It was announced that the set-list for any given performance of the tour would be partially determined by the most popular titles logged in a telephone poll by calling the premium-rate telephone number 1-900-2-BOWIE-90. Money earned from phone calls to the number were donated to two charities, Save the Children and a Brixton charity. Mail-in ballots were made available to vote by in territories where telephone technology was not available.

Bowie did in fact build the tour's setlist from calls to the phone number from all over the world, saying "What I ended up doing was taking about seven or eight [songs] from [the calls in] England, another seven or eight from the rest of Europe and the rest I made up from America so it's a good sampling of what everybody wanted in all the continents." The first shows of the tour held in March 1990 in Canada were performed before any telephone polls were completed, leading Bowie to guess at the list of songs the audience wanted to hear.

In the US, the songs "Fame", "Let's Dance" and "Changes" topped the list of songs requested by fans, while in Europe the songs "Heroes" and "Blue Jean" were the leaders.

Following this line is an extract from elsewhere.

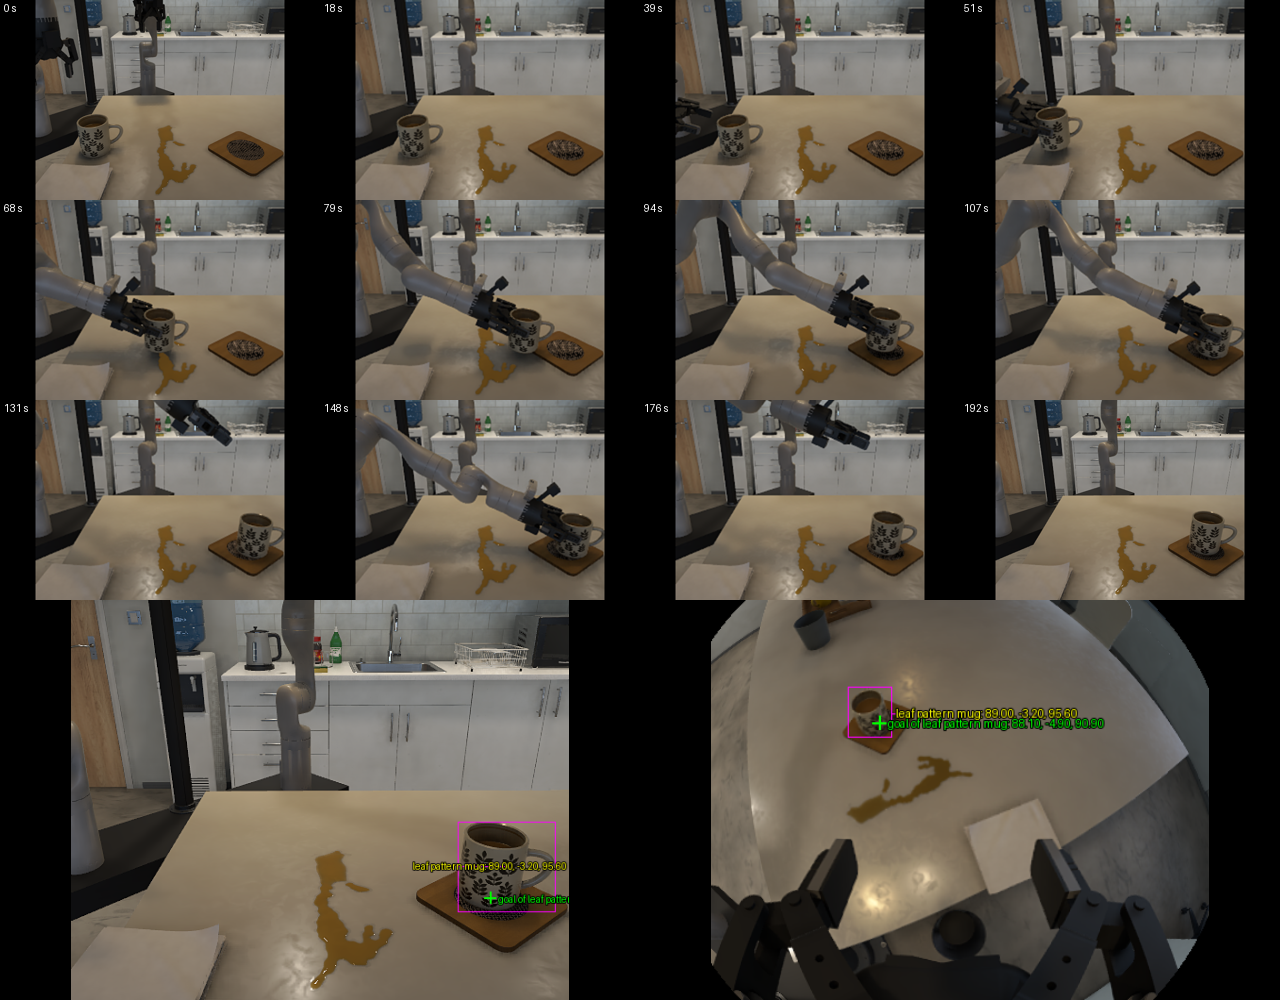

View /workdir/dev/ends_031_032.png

NME, in response to the telephone poll, ran a spoof campaign, Just Say Gnome, in an effort to have "The Laughing Gnome" included in the set-lists. Bowie had considered playing "The Laughing Gnome" in the style of The Velvet Underground until he found out the voting had been perpetrated by the music magazine.

==Set design==
Édouard Lock (of La La La Human Steps) co-conceived and was artistic director for this tour. Bowie had originally wanted La La La Human Steps to be involved in his previous Glass Spider Tour, but was unable to secure them due to scheduling conflicts. Given the unfavorable attention that his previous solo tour drew, Bowie was keen to make sure the Sound+Vision Tour did things differently. He said, "It will be staged; there is no way I could ever consider really putting something on the stage that doesn't owe something to theatah (pronouncing 'theatre' in a thick British accent), but it won't be overtly theatre in as much as it won't be propped the same way. Going back to the way we worked towards the Station to Station show, which was basically a question of using a kind of Brechtian lighting pad and working areas and atmospheres of light, is very much the kind of feel it will have." Bowie recruited Willie Williams to design the lighting for the tour, having worked with him on the preceding year's Tin Machine "It's My Life Tour".

He added that this tour is "nowhere near as ambitious as Glass Spider in size, but qualitatively, in essence, I think it's as theatrical."

In addition to the stark lighting and the backing 4-piece rock band, Bowie employed a new tool for this tour: a giant sixty-by-forty foot transparent gauze scrim. The scrim would occasionally be lowered in front of or behind Bowie, onto which images of Bowie and videos were projected. Bowie described it as being "like a giant Javanese shadow puppet show at times." Two large, round screens at each side of the stage also displayed the videos projected on the scrim.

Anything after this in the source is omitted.